Drôle d’année que celle de 2023 pour Ty Segall, le plus cool des Californiens et sûrement l’un des plus productifs.

Et pour cause : il n’a sorti aucun album, chose qui n’était pas arrivée depuis 2008! Soit le début de sa carrière. C’est que le musicien, autant à l’aise à la guitare qu’à la batterie et au chant, a construit une œuvre instinctive, comme l’affiche une discographie labyrinthique, que l’on évoque les styles (noise, rock, folk…) et les projets parallèles, dont il est souvent l’instigateur (Fuzz, Wasted Shirt, GØGGS, The C.I.A.).

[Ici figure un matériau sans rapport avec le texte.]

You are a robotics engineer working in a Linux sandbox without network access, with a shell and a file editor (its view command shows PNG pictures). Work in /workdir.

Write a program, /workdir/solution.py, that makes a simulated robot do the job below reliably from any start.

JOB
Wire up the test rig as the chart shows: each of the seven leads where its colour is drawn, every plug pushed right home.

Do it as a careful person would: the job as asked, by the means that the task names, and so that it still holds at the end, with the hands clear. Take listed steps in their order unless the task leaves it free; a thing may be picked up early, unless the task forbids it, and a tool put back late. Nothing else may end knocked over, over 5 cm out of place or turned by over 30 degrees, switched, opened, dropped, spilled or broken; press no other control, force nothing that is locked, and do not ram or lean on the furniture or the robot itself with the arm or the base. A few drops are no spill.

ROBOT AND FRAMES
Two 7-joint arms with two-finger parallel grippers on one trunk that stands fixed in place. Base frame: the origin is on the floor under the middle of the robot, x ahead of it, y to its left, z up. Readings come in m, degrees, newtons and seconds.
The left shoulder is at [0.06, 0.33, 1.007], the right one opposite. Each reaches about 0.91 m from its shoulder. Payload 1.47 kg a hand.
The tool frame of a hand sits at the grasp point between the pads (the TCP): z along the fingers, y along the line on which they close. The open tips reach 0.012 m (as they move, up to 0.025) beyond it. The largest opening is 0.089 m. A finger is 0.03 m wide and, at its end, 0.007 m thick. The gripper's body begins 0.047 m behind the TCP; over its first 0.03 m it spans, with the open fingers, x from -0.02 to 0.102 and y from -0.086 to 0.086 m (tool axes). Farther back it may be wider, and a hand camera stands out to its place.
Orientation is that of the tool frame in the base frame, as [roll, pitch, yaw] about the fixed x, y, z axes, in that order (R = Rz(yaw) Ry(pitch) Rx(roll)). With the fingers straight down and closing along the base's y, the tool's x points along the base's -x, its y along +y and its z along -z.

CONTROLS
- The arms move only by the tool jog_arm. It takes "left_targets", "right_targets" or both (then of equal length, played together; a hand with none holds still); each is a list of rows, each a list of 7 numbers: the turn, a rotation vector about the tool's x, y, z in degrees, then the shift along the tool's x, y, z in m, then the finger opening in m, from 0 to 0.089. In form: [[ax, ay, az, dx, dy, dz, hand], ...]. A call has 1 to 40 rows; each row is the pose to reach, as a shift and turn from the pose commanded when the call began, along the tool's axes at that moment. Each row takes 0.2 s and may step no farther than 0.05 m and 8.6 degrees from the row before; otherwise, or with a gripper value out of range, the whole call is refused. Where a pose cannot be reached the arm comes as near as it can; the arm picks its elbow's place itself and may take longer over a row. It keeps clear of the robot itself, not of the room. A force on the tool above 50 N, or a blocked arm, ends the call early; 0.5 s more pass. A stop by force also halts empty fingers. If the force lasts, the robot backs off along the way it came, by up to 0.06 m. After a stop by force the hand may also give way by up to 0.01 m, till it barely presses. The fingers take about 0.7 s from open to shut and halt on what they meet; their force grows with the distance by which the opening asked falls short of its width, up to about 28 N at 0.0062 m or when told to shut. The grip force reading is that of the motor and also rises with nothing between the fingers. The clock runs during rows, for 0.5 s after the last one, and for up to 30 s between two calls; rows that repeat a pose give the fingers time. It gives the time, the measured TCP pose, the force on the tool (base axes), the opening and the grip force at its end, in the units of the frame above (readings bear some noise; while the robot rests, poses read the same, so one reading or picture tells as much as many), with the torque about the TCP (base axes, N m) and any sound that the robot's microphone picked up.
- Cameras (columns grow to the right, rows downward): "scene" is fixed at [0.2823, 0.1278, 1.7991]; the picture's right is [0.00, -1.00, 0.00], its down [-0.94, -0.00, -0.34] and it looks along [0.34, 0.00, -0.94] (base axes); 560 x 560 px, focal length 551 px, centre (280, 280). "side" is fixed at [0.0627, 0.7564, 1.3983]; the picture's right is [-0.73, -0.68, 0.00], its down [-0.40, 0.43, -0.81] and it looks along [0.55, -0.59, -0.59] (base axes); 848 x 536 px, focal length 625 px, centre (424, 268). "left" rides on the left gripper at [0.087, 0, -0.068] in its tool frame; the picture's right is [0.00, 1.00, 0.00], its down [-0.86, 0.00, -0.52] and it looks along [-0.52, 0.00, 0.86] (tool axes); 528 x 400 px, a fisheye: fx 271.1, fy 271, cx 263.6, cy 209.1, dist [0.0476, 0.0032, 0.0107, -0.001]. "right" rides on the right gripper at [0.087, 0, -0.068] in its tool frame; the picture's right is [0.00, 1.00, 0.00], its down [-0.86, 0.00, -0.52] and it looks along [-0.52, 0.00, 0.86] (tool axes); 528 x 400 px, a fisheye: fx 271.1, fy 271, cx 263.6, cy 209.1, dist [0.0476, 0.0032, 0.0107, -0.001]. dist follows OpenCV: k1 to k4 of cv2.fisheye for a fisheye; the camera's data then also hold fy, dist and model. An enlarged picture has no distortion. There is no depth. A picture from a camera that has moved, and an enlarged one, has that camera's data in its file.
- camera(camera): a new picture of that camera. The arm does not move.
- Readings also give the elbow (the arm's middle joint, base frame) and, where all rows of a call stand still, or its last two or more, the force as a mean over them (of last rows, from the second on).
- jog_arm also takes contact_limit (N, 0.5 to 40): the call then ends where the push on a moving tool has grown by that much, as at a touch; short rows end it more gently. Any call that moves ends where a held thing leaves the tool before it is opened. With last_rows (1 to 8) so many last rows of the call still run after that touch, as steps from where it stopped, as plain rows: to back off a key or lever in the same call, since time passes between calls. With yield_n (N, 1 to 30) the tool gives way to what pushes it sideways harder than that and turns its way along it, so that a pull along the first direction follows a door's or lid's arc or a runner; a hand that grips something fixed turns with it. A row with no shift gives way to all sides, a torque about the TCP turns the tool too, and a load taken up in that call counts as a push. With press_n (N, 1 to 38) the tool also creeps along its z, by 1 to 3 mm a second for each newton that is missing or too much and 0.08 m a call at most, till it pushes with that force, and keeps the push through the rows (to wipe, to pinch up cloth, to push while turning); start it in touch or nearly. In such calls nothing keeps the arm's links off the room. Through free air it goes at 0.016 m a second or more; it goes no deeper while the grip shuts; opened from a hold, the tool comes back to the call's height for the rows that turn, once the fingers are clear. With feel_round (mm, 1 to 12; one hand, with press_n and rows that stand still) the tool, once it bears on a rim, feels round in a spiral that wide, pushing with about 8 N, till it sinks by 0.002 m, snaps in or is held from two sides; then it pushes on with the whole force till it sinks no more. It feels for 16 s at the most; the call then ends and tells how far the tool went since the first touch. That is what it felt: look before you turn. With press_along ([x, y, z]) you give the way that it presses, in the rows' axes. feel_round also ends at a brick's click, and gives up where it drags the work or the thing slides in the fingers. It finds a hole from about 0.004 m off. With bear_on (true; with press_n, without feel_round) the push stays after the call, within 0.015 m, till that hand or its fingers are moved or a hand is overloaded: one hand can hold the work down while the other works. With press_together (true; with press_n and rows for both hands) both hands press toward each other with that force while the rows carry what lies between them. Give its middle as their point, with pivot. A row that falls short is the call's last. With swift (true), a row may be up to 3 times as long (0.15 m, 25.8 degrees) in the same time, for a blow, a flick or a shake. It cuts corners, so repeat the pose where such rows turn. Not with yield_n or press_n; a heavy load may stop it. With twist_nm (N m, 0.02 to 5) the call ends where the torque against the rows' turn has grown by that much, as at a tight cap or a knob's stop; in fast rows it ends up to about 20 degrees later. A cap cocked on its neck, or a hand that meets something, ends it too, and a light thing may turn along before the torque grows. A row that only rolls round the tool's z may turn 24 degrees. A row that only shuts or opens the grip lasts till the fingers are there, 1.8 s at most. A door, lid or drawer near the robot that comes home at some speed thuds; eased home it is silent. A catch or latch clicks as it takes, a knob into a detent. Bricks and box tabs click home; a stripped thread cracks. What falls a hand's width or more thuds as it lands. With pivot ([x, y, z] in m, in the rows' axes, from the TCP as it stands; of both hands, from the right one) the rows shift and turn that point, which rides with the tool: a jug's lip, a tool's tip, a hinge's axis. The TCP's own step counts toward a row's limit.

Pas grand-chose n’est pourtant à jeter dans cette vaste accumulation d’idées, comme si pour lui, composer était un geste aussi anodin que de se brosser les dents ou faire ses lacets. Un talent brut seulement menacé par une chose : le burn-out.

Que les fans du gentil blond se rassurent : sa disparition l’année dernière des radars musicaux n’a rien d’un coup de mou. On en veut pour preuve ce Three Bells, énième production (à ce stade, on ne compte plus!), et l’une des plus plantureuses qu’il n’ait jamais faite. Les chiffres ne trompent pas : quinze chansons s’étalant sur plus d’une heure et présentées dans un double album, chose qu’il ne lui était arrivée que deux fois jusqu’à présent : avec Manipulator (2014) et Freedom’s Goblin (2018). Un nouvel et copieux objet qui a donc mis du temps à se réaliser (plus que les autres en tout cas)  et qui, en réponse, impose à l’auditeur une certaine patience pour en faire le tour et le digérer. Car Ty Segall, à la musique simple et abordable en surface, aime les expériences, souvent sans filet. Et celle qu’il propose ici est épatante.

Oui, le garçon, longtemps rangé dans la catégorie trop étroite d’agitateur de la scène psychédélique et garage américaine (à l’instar de John Dwyer des Osees), cherche depuis à s’en émarger, comme en témoignent ses récentes sorties : moins (ou quasi plus) de guitare sur First Taste (2019), des synthétiseurs dégoulinant de partout sur Harmonizer (2021) et un pur retour à la six cordes avec Hello, Hi (2022). De ce dernier disque, il va garder deux choses : la manière de faire, d’abord, comme à son habitude, à domicile et en solo, seulement entouré de ses animaux, ses amis et sa famille, dont sa femme Denée, qui le rejoint sur plusieurs titres, et dont un lui est amoureusement dédicacé (comme John Lennon pour Yoko Ono à l’époque). La guitare acoustique, ensuite, qui dirige les débats avant de se perdre dans les méandres de cet album qui ne cesse de changer de forme.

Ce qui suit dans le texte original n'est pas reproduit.